Leo a mi amiga Vailima y recuerdo cuanto hablan las paredes de la Alhambra. La "Qal'at al-hamra" (Fortaleza Roja), según la leyenda, nos narra en sus muros páginas de la historia, de la poesía, de la ciencia.
Como ella se ha acercado a la Alhambra desde las matemáticas yo voy a intentarlo desde la poesía. Ibn Zamrak (1.333 - 1.393), llamado el poeta de la Alhambra, dejó su impronta por diversos rincones de la construcción. En el conocidisimo Patio de los Leones, en el borde de su taza octogonal se halla esculpida la siguiente casida del poeta andalusi:
"Bendito sea Aquél que otorgó al iman Mohamed
las bellas ideas para engalanar sus mansiones.
Pues, ¿acaso no hay en este jardín maravillas
que Dios ha hecho incomparables en su hermosura,
y una escultura de perlas de transparente claridad,
cuyos bordes se decoran con orla de aljófar?
Plata fundida corre entre las perlas,
a las que semeja belleza alba y pura.
En apariencia, agua y mármol parecen confundirse,
sin que sepamos cuál de ambos se desliza.
¿No ves cómo el agua se derrama en la taza,
pero sus caños la esconden enseguida?
Es un amante cuyos párpados rebosan de lágrimas,
lágrimas que esconde por miedo a un delator.
¿No es, en realidad, cual blanca nube
que vierte en los leones sus acequias
y parece la mano del califa, que, de mañana,
prodiga a los leones de la guerra sus favores?

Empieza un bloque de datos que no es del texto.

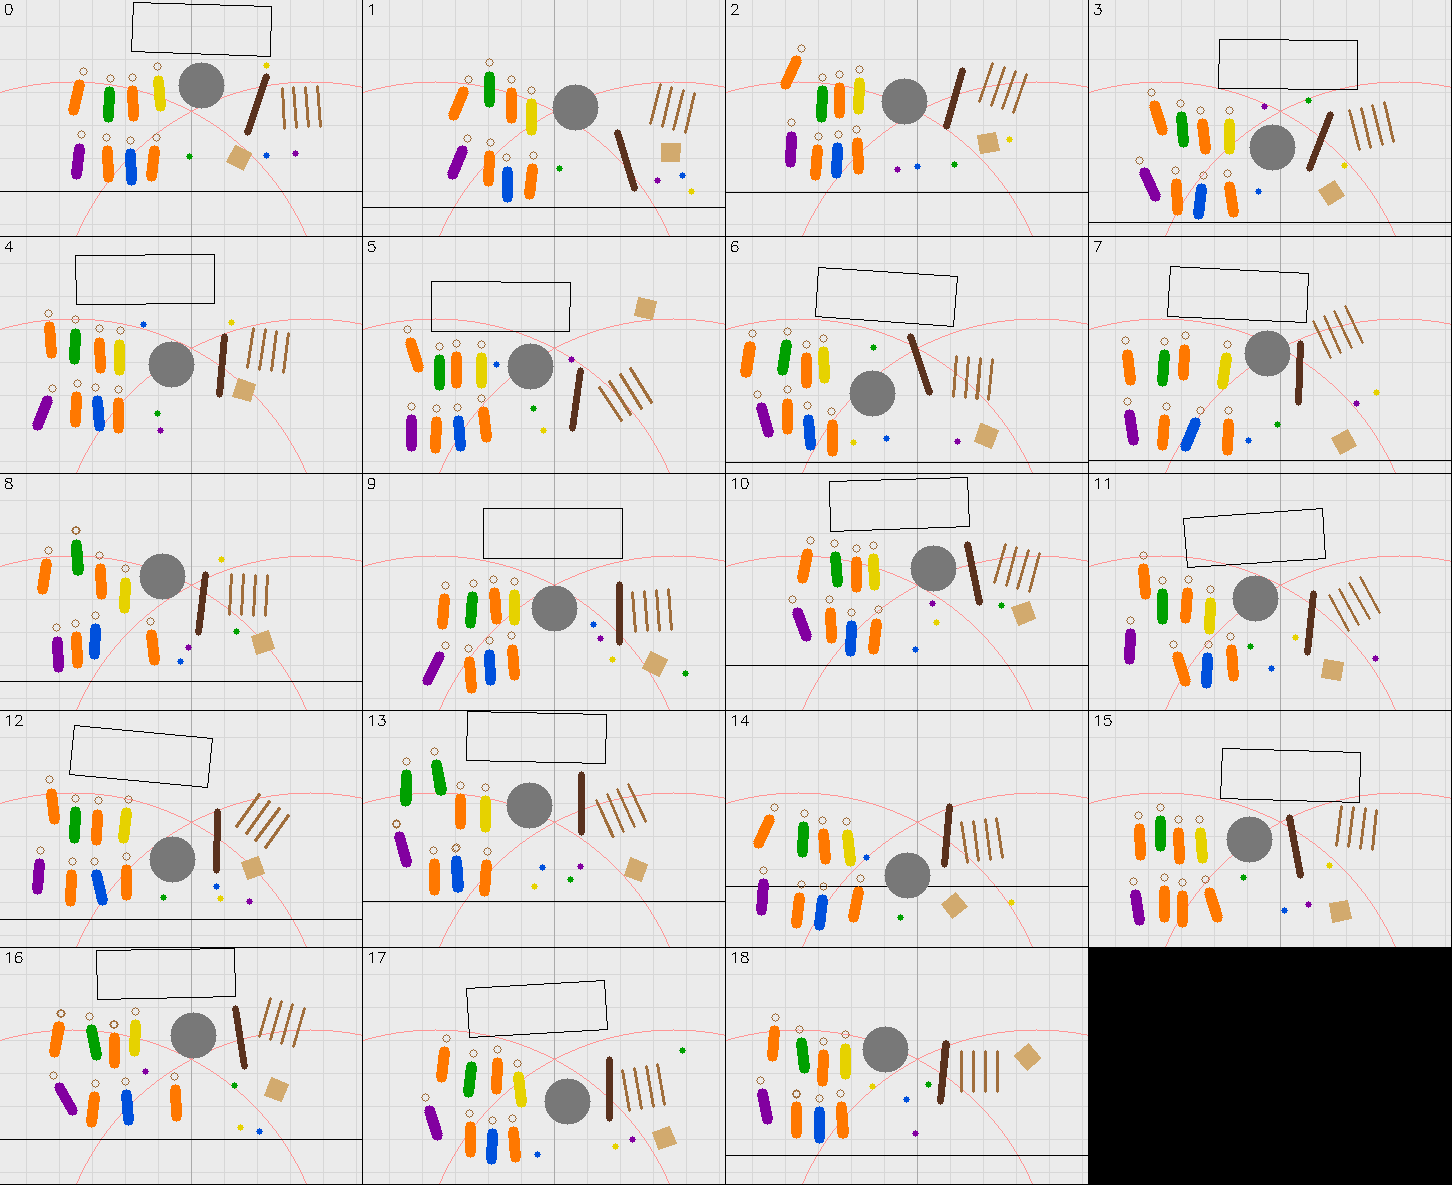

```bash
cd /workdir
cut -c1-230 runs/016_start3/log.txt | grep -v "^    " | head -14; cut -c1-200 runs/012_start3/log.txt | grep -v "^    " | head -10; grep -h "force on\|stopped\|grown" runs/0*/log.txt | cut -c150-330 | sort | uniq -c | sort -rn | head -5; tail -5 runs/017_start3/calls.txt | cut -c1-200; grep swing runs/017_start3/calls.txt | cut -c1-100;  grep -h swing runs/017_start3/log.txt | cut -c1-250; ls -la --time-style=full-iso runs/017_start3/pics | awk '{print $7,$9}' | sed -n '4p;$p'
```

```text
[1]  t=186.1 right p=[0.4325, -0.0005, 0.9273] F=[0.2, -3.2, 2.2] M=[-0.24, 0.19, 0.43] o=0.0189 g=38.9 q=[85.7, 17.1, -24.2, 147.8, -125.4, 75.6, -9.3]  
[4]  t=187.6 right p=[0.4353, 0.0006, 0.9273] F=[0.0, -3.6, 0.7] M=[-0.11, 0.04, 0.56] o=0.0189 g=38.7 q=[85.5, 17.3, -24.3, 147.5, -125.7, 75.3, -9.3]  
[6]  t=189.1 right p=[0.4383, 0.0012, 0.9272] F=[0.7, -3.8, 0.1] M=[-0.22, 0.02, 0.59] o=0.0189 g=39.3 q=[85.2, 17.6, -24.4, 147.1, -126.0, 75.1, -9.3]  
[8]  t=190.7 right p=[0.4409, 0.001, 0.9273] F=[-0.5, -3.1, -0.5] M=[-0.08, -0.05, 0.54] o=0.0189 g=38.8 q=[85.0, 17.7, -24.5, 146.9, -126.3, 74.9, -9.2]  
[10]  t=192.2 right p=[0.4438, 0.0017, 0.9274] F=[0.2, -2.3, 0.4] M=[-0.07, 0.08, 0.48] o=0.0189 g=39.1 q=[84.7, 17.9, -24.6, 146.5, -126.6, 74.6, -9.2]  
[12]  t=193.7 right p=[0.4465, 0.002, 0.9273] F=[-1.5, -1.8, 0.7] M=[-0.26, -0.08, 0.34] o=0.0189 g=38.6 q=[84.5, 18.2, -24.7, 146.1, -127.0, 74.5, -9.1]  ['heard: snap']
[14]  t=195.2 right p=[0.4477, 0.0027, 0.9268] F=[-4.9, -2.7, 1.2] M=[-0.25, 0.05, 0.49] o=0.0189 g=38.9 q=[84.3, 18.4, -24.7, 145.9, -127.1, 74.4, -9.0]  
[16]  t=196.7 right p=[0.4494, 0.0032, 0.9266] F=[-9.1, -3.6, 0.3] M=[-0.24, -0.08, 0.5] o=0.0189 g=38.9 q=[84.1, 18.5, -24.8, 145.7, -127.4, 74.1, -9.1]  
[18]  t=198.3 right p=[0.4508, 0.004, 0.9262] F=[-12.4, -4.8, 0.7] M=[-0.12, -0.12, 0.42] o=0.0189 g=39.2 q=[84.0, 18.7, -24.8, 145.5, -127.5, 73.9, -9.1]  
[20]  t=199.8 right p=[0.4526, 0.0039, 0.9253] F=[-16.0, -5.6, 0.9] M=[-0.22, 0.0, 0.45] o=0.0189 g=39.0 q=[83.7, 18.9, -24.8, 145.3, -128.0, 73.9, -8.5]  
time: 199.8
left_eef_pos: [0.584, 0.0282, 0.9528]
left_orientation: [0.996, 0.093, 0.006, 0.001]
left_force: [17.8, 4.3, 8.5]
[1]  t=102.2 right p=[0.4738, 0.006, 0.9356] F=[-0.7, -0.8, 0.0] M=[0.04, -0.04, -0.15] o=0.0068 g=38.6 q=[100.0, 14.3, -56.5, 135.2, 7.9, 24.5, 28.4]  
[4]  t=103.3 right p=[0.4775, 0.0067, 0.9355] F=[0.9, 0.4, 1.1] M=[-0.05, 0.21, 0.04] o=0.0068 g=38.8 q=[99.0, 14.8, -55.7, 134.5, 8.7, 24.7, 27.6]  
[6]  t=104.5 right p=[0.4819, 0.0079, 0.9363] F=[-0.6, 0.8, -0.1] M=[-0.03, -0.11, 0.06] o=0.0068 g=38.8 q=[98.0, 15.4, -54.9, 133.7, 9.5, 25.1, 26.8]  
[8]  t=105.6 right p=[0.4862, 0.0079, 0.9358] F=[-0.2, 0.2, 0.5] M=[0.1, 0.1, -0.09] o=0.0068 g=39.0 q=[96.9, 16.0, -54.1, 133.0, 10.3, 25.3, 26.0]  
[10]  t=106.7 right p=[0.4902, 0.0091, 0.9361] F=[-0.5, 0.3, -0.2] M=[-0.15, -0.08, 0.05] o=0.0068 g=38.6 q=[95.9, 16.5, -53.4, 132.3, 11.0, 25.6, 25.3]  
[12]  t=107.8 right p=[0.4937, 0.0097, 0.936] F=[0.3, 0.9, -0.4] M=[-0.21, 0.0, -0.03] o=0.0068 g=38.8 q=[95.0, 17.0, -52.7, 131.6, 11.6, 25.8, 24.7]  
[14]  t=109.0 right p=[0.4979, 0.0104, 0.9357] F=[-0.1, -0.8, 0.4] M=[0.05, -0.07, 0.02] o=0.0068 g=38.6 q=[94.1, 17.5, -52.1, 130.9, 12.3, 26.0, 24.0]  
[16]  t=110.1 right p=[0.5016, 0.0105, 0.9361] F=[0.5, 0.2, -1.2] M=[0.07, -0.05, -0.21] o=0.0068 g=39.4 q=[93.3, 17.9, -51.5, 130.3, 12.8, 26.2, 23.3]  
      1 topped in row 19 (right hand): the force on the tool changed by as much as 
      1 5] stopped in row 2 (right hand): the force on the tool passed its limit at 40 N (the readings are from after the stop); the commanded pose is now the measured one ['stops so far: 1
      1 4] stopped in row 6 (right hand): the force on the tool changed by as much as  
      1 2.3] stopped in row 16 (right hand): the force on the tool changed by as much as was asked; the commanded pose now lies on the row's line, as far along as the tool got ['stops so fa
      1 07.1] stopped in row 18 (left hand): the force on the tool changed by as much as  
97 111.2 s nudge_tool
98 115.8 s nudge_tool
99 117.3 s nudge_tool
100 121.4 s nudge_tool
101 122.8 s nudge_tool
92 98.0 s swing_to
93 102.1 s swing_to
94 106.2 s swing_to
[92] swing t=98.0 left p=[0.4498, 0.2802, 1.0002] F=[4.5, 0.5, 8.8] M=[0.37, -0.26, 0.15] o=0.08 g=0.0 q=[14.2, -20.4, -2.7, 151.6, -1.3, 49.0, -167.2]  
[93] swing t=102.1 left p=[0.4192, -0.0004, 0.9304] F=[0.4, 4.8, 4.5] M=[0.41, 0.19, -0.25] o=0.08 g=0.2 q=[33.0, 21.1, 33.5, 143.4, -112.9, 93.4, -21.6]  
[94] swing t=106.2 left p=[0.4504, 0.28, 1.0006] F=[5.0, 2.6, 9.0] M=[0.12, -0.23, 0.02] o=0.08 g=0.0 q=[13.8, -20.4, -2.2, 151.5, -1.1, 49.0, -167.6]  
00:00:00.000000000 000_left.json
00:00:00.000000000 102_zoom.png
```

Quien contempla los leones en actitud amenazante,
sólo el respeto contiene su enojo.
¡Oh descendiente de los Ansares, y no por línea indirecta,
herencia de nobleza, que a los fatuos desestima:
Que la paz de Dios sea contigo y pervivas incólume
renovando tus festines y afligiendo a tus enemigos!"
Una razón más para que sea una de las grandes maravillas del mundo.